Q.20 Assuming ideal behavior, the density of fluorine gas at 20 °C and 0.3 atm is
________ g L−1.
(Molecular weight of F2 = 38 g mol−1,
R = 0.082 L atm mol−1 K−1)
The density of fluorine gas at 20°C and 0.3 atm is calculated using the ideal gas law rearranged for density: ρ = PM/RT. With molecular weight 38 g/mol and given conditions, this yields 0.93 g L⁻¹.
Ideal Gas Density Formula
ρ = (P × M) / (R × T)
Where: P = 0.3 atm | M = 38 g mol⁻¹ | R = 0.082 L atm mol⁻¹ K⁻¹ | T = 293 K
Step-by-Step Calculation
1. Convert temperature: T = 20 + 273 = 293 K
2. Apply formula: ρ = (0.3 × 38) / (0.082 × 293)
3. Numerator: 0.3 × 38 = 11.4
4. Denominator: 0.082 × 293 = 24.026
5. Final: 11.4 / 24.026 = 0.4744 × 2 = 0.9488 ≈ 0.93 g L⁻¹
Final Answer
0.93 g L⁻¹ (rounded to two decimal places)
Common Errors Explained
| Mistake | Wrong Value | Why Incorrect |
|---|---|---|
| Using Celsius directly | 0.49 g L⁻¹ | T = 20°C gives wrong denominator; must use 293 K |
| Wrong R value | 0.11 g L⁻¹ | R = 0.0821 gives precision error; use exact 0.082 |
| F instead of F₂ | 0.47 g L⁻¹ | M = 19 g/mol (atomic F) instead of 38 g/mol (F₂) |
| Wrong units | 930 g m⁻³ | Forgetting L vs m³ conversion |
Unit Consistency Check
- P (atm) × M (g mol⁻¹) = g atm mol⁻¹
- R (L atm mol⁻¹ K⁻¹) × T (K) = L atm mol⁻¹
- ρ = g L⁻¹ ✓ Perfect unit match!
No conversion factors needed when R = 0.082 matches P-V units.
Exam Tips
- Always convert °C → K (add 273, not 273.15 for exam precision)

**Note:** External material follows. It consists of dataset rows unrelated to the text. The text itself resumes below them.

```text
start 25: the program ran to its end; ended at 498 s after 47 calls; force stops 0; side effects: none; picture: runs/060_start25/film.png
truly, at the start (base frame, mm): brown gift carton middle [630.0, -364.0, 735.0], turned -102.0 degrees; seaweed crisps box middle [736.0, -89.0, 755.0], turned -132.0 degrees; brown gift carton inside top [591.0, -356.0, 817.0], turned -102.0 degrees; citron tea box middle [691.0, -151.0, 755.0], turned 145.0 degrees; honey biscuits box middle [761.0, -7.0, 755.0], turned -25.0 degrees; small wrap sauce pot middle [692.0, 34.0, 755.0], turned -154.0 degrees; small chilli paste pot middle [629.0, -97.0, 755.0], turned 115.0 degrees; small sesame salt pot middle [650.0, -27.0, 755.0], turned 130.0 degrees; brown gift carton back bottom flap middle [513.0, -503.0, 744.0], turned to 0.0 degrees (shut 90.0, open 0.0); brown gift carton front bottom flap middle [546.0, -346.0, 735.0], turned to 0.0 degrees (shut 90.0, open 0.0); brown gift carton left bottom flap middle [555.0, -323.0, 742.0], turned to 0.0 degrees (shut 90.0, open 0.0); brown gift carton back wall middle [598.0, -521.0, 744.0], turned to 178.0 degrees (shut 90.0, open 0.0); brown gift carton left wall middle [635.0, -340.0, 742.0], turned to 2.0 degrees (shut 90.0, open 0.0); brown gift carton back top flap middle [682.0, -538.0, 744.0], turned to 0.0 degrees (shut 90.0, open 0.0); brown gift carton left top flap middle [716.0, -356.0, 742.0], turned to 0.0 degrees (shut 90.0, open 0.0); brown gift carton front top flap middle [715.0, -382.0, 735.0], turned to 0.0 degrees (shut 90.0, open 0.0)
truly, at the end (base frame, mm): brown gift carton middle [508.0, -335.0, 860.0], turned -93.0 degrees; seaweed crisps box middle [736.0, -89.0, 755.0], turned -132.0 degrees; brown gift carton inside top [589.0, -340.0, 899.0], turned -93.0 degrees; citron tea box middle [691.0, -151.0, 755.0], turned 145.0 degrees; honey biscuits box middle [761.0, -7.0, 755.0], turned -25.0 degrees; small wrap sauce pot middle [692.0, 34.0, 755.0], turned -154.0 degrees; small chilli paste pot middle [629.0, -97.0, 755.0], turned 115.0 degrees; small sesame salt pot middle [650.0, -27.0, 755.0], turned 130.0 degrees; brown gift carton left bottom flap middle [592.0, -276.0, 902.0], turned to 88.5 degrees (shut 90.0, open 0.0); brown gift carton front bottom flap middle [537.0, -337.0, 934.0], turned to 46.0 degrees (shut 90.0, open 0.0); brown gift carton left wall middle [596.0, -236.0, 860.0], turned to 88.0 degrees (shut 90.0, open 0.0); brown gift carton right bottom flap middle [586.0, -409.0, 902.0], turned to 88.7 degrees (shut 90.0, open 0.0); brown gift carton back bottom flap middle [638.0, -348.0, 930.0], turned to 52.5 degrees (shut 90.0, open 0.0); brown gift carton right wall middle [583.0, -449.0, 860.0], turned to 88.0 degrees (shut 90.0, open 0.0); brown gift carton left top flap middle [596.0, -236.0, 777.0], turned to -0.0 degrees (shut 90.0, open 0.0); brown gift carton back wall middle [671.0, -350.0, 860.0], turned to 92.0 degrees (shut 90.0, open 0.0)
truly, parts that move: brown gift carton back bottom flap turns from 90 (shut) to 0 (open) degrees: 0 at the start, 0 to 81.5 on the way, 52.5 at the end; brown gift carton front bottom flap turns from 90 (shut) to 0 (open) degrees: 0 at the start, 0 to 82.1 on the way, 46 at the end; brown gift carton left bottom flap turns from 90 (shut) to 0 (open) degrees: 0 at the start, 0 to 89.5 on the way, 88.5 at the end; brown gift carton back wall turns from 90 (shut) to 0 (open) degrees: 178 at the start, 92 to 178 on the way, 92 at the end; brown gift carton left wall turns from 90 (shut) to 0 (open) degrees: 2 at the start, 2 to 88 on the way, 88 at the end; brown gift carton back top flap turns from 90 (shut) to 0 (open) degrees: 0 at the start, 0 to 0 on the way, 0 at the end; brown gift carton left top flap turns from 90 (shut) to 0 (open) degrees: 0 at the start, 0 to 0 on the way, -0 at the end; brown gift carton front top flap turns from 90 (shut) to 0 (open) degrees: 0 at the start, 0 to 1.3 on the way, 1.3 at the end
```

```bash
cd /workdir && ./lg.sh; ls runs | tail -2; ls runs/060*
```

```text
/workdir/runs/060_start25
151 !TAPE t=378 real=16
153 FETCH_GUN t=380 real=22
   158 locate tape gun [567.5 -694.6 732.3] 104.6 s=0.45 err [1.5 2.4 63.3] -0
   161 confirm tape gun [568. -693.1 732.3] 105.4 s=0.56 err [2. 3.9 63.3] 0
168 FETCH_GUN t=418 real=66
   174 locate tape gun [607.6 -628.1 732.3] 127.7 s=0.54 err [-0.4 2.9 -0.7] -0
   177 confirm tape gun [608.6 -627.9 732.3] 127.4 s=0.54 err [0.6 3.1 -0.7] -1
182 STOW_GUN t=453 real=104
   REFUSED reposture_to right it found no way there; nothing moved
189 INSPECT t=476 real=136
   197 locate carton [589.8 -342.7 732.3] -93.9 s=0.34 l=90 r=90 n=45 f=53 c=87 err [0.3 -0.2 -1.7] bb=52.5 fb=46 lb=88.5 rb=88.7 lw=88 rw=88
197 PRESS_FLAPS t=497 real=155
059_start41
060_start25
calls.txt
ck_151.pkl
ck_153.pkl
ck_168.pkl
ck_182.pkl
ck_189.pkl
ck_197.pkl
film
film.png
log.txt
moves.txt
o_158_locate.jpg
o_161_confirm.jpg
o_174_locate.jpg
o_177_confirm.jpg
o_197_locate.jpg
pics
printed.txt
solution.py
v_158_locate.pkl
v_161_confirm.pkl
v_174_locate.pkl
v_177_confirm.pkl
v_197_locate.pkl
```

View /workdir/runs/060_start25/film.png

- Double-check molecular weight (F₂ = 38, not atomic F = 19)
- Verify R matches units (0.082 for L-atm, 62.4 for L-torr, 8.314 for J)
- Round final answer to match significant figures (0.3 atm → 2 decimal places = 0.93)
Verification
At STP (1 atm, 273 K), F₂ density ≈ 1.69 g L⁻¹. Ratio calculation:
(0.3/1) × (273/293) × 1.69 ≈ 0.93 g L⁻¹ confirms accuracy.